Très probablement, nous parlons des tentatives de Téhéran de donner une nouvelle qualité à sa politique en Transcaucasie, agissant comme un lien du couloir reliant le golfe Persique à la mer Noire. D’autre part, pour donner la Géorgie l’occasion de diversifier leurs débouchés dans le secteur du gaz, afin de ne pas aller tout le temps à la suite de la politique étrangère de Bakou, et ne pas devenir un appendice géopolitique de la Turquie et l’Azerbaïdjan, et d’agir en tant qu’acteur indépendant dans la région. Surtout maintenant, quand la situation au Moyen-Orient est en train de changer de façon spectaculaire et les tentatives de l’Iran pour construire une nouvelle politique dans le Caucase du Sud ne sont pas causés par le sentiment à court terme, et tout à fait au courant des nouvelles circonstances liées à la perspective des changements dans les régimes de logistique énergétique.

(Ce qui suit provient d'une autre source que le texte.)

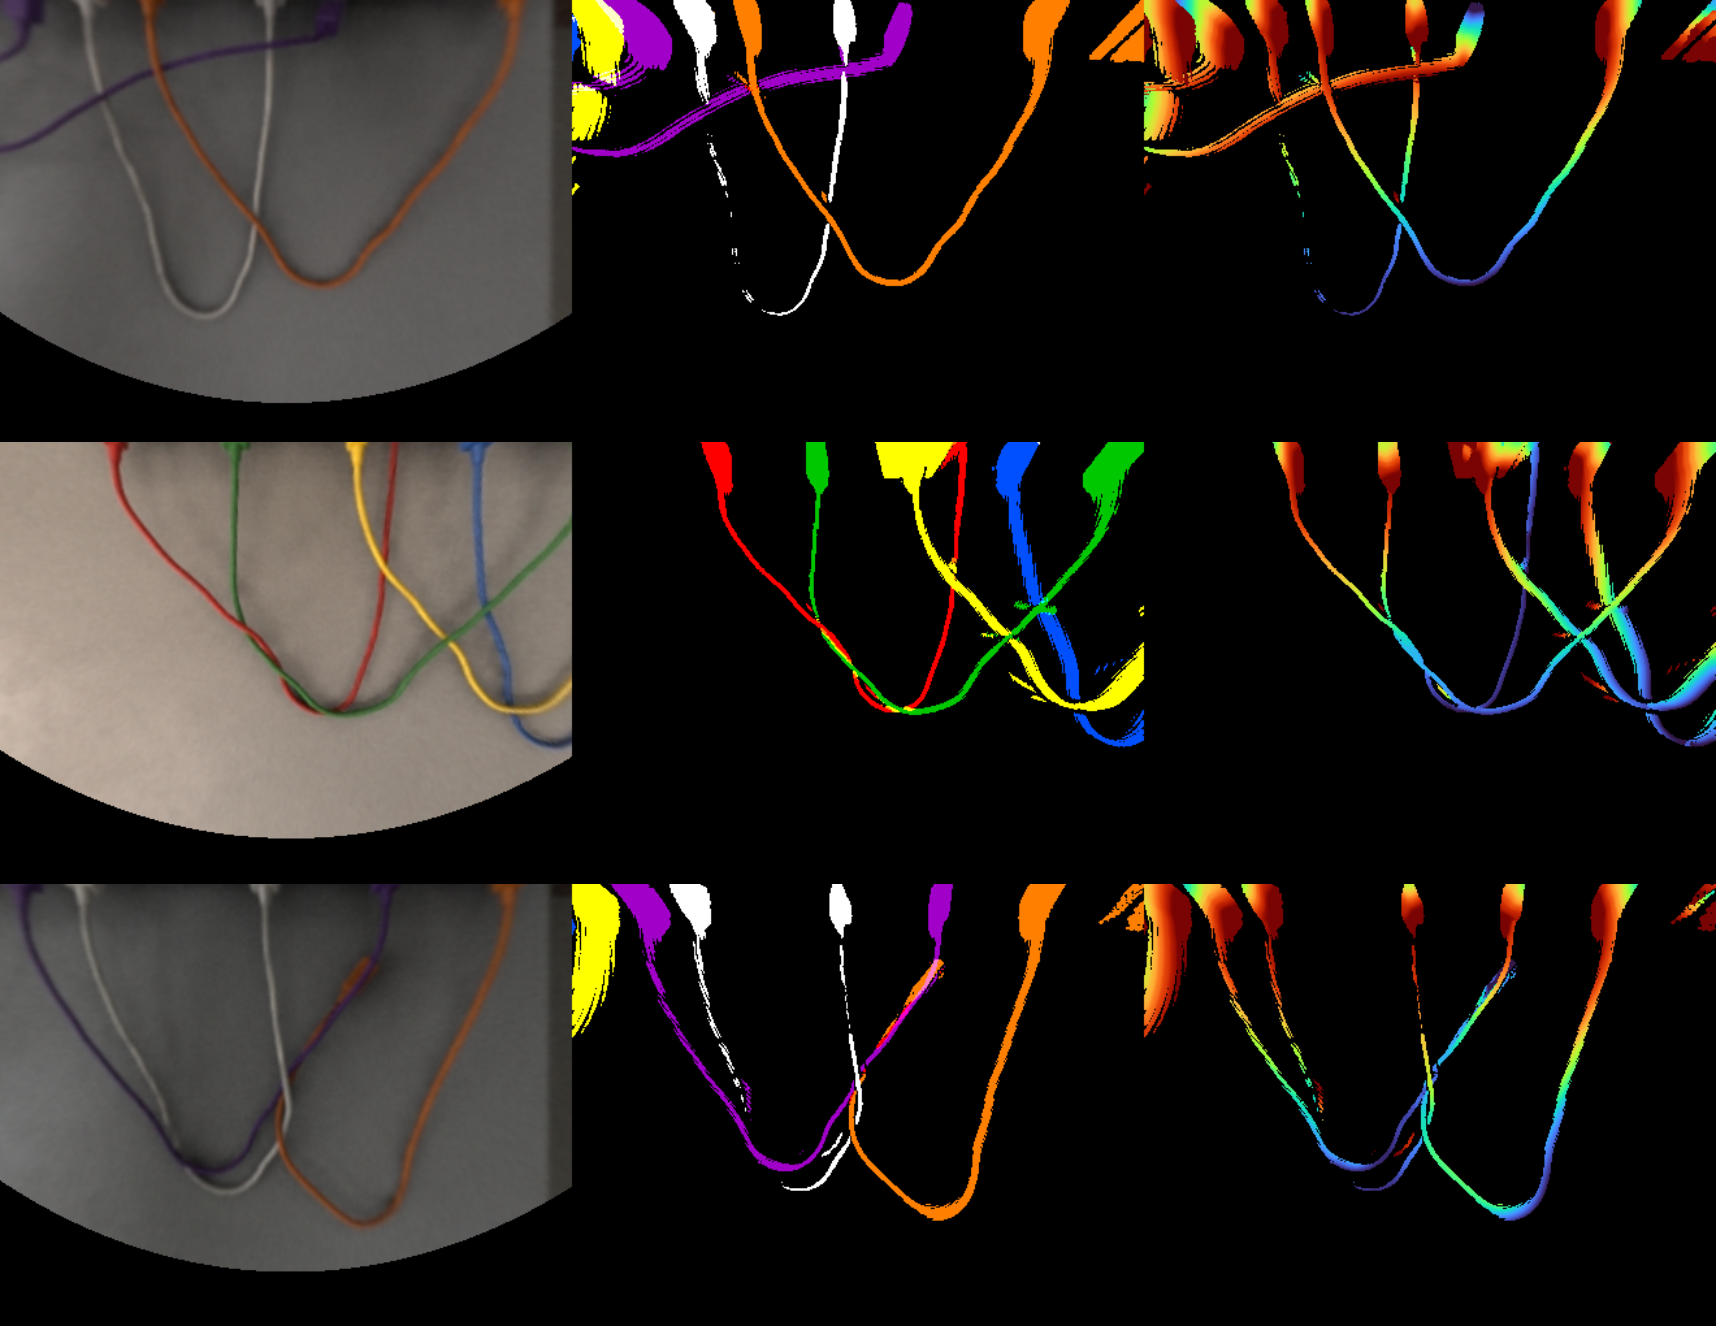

La confrontation de Téhéran avec l’Arabie saoudite suggère que la politique iranienne se concentre principalement sur les relations non pas avec le monde arabe, mais avec la Transcaucasie, un arrière-pays relativement sûr et un terrain d’expérimentation potentiel pour de nouveaux projets économiques. De plus, à notre avis, la déclaration d’Araki peut aussi être considérée comme le premier effet de l’issue de la crise iranienne actuelle, liée aux manifestations de masse. En outre, tout va à l’actualisation du problème de la situation des minorités ethniques en Iran, qui ont été inclus dans l’état iranien moderne lors de la création de la nation. Il a été commencé au 16ème siècle par les Safavides. Et maintenant, l’Iran, comme l’écrit un chercheur de Téhéran, «est nerveux au sujet des tendances autonomistes à l’intérieur de ses frontières, des tendances qui étaient parfois exploitées par des groupes politiques et même encouragées par des puissances étrangères».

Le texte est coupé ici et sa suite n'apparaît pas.